The royal family didn’t keep a fortress or castle, though their home, which spiraled incomprehensibly forward out of the stone, balconies like wings unfolding, dominated the grand lane that wound through the center of Jhosch. A great deal of light was let in here, which though beautiful, served only to deepen the shadows that weren’t touched by it. Once within, the walls were damp with secrets, like the deep places of the world. I touched them more than once, surprised that they felt dry as bone.
I was tucked away into a room to rest, too exhausted and overwhelmed to admire it. I lay on top of the rich blanket, shivering, so I might stay awake and think better on my situation. There was a fire, but my chill had as much to do with the temperature as other things. I was sure that I should have been prepared for this, whatever it was. If Gannet hadn’t seen fit to do so per his sense of duty, surely he might have done better by me as a friend?

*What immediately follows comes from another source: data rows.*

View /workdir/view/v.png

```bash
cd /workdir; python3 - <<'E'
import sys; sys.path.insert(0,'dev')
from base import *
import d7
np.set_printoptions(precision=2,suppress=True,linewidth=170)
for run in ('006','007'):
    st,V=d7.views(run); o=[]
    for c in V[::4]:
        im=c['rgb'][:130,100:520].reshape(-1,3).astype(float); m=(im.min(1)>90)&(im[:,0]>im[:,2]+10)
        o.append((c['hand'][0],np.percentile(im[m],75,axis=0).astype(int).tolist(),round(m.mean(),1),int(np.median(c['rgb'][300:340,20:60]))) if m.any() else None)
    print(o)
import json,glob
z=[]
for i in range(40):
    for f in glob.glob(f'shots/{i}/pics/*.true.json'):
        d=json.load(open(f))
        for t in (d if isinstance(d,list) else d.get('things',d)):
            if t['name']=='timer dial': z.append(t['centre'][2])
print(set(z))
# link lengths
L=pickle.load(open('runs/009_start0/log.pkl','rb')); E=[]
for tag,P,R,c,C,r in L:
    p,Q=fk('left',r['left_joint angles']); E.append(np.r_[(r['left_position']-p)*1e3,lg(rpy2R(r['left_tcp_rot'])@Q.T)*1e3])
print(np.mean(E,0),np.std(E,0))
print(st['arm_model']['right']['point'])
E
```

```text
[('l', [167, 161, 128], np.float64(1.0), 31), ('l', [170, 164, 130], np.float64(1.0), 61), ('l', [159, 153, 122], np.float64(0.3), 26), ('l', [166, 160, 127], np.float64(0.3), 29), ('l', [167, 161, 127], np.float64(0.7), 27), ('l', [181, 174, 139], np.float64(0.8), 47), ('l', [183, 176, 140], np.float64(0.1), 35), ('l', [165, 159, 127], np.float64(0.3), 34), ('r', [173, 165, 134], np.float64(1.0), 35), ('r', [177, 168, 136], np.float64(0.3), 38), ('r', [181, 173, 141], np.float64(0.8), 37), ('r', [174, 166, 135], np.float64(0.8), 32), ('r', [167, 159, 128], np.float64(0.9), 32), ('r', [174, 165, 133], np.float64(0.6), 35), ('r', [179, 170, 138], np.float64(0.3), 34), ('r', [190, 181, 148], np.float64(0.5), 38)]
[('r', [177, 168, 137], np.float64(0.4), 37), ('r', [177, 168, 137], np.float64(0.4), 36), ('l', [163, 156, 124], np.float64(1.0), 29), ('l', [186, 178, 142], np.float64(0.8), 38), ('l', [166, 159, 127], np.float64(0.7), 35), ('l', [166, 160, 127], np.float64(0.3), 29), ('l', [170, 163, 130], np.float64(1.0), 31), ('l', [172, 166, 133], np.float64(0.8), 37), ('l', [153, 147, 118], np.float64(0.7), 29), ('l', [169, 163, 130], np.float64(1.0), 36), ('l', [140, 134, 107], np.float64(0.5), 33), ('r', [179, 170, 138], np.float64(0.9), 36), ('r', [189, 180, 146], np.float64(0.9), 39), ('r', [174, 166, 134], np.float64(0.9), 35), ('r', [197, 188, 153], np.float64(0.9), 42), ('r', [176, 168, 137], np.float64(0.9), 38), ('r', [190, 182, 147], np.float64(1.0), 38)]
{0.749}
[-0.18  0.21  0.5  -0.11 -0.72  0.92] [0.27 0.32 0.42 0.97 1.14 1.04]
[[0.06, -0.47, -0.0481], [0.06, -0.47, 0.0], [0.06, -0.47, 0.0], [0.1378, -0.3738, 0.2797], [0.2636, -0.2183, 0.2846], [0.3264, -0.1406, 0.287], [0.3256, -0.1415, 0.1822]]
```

He had shown me only one kindness since Paivi’s appearance, the slight brushing of his hand against my sleeve, a gesture that was not lost on the former and illuminated him greatly for me. Paivi was the icon of Erutal, who was mild enough in the stories that I could recall, or, at least mild when compared to Theba. His province was for music, dance, and song, and there were many tales of his being seduced by the charms of mortal women. When they were pleased with him he, too, was pleased. When they were not he was as careless with human life as any of the pantheon. That he was
the icon of a fool god didn’t make him any less a threat to me.
I didn’t allow myself to grow too heated in thinking of him or of Gannet, fearful now of just how much I betrayed myself in the slightest rise or fall of my temper. Whatever his icon, Paivi was like the looking glass in one of my eldest sister’s favorite stories, a mirror that saw right through you when you thought to see through to yourself. If you had a pure heart you would see yourself as you were, but if you were wicked, each sinful thought and hateful deed would plump like a wart upon your cheek. While the depth of Paivi’s powers were unknown to me, I wasn’t willing to take any sort of chance.
Despite my efforts to the contrary, I did sleep, and as I slept, I dreamed. I was Theba, or perhaps Theba was me, leaning out of the window of my childhood room. It had the width and breadth I remembered and my body was a girl’s, hands gripping the stone sill and hair caught in a dance of wind. We laughed, Theba and me, and I could see her hanging in the air before me like a reflection just out of reach. We had the same eyes and crown of hair, but her mouth was cruel, teeth tearing a monstrous path in her lips. Our lips. I shrieked and the window closed around my growing form, woman again with the weight of me trusted too much on the sill. As I toppled forward Theba snaked her hands into my hair, and for a moment I felt the pain of being suspended by it.
She lowered me slowly onto the path below, a terrace walkway our guard had used and we, too, for pleasure. Theba passed into me again and we were the same. She propelled us forward.
The terrace was different, broad leaves like those of the plants I remembered in Cascar brushing against my calves, spilling and flowering out of contained spaces that bordered the path. It was a rooftop garden, but not one I recognized. I could see a figure ahead, cloaked. But it wasn’t a cloak, only a shadow cast by a tree, curved unnatural to hang over a stone bench.